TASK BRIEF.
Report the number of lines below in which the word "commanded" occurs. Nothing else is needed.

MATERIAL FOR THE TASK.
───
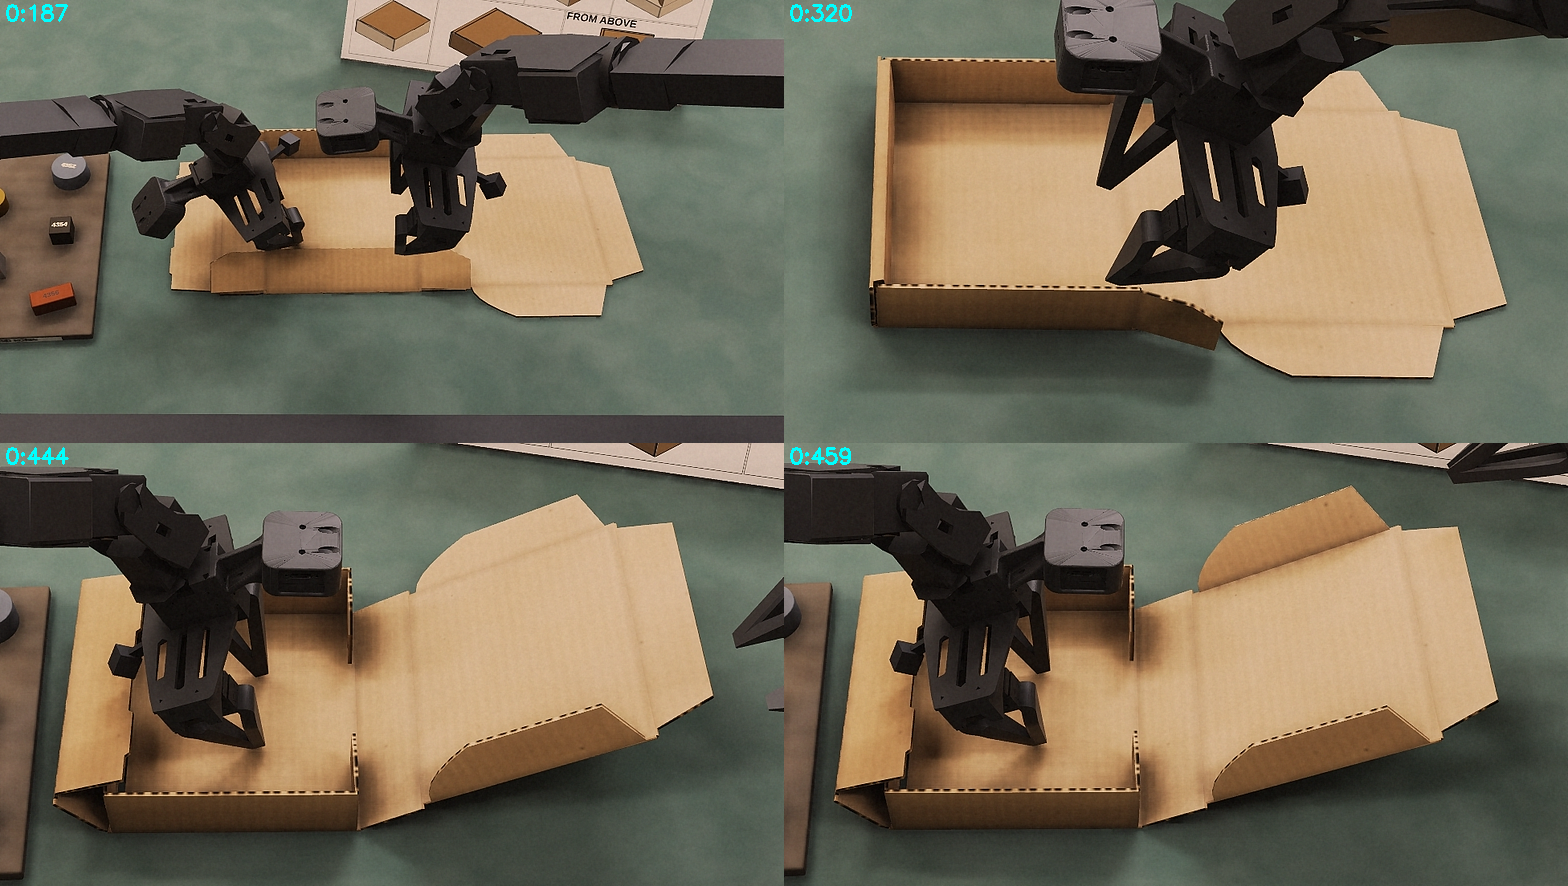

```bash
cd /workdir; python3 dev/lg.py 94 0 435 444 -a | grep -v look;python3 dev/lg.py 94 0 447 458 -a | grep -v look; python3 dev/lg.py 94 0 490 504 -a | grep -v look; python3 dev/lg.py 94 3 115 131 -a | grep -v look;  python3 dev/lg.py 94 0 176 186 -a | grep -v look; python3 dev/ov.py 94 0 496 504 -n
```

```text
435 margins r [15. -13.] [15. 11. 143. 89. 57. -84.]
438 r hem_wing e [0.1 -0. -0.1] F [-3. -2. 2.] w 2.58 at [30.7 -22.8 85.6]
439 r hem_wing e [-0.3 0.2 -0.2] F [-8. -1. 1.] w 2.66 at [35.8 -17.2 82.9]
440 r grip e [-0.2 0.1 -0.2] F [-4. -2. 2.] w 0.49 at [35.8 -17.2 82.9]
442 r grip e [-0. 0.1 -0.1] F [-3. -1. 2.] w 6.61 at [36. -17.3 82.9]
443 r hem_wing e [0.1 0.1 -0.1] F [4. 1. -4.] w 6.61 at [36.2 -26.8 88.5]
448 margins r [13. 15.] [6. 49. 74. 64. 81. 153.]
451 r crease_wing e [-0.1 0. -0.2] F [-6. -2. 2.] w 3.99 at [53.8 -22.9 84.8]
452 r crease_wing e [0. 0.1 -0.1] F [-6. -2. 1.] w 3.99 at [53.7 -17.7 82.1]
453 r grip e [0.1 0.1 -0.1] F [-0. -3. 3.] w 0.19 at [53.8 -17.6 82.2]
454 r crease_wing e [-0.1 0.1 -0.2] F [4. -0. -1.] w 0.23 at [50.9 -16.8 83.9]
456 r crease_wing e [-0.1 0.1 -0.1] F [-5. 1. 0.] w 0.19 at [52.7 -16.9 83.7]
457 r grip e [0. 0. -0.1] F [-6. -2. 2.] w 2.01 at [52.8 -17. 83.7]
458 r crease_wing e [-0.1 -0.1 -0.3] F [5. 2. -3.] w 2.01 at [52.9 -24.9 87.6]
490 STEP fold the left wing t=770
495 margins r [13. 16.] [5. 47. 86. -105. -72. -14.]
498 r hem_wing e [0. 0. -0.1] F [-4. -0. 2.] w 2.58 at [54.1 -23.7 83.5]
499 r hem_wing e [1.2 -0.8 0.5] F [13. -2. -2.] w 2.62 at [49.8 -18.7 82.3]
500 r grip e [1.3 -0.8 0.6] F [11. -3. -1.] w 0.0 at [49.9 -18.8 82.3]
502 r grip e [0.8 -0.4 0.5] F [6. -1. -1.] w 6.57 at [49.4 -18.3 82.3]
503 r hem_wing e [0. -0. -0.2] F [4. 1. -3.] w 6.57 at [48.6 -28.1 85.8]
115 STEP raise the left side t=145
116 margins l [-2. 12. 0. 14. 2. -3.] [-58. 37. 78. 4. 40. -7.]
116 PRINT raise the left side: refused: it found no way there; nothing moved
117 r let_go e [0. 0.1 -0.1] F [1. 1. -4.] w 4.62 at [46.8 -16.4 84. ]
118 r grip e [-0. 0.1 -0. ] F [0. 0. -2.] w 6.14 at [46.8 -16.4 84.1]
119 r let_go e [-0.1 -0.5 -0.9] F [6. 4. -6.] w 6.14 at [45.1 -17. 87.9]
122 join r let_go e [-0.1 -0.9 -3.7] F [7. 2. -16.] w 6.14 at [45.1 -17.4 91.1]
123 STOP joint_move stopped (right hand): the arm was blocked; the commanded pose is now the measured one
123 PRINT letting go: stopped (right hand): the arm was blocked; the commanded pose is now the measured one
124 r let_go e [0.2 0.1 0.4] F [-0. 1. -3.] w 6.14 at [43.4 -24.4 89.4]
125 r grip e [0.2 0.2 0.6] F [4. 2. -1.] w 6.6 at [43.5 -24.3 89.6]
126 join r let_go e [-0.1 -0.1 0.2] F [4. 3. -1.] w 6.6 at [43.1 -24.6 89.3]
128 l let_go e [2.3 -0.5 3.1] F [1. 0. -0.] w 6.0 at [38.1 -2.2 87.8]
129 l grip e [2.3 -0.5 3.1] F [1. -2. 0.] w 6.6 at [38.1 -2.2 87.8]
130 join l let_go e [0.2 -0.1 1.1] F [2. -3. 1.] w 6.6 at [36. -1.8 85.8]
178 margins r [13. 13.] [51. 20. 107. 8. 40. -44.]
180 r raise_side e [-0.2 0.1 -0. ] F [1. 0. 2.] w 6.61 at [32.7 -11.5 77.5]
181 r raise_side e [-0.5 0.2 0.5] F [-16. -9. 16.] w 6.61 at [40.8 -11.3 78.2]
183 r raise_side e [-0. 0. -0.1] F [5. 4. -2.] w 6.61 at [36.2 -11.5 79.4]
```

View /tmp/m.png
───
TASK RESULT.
2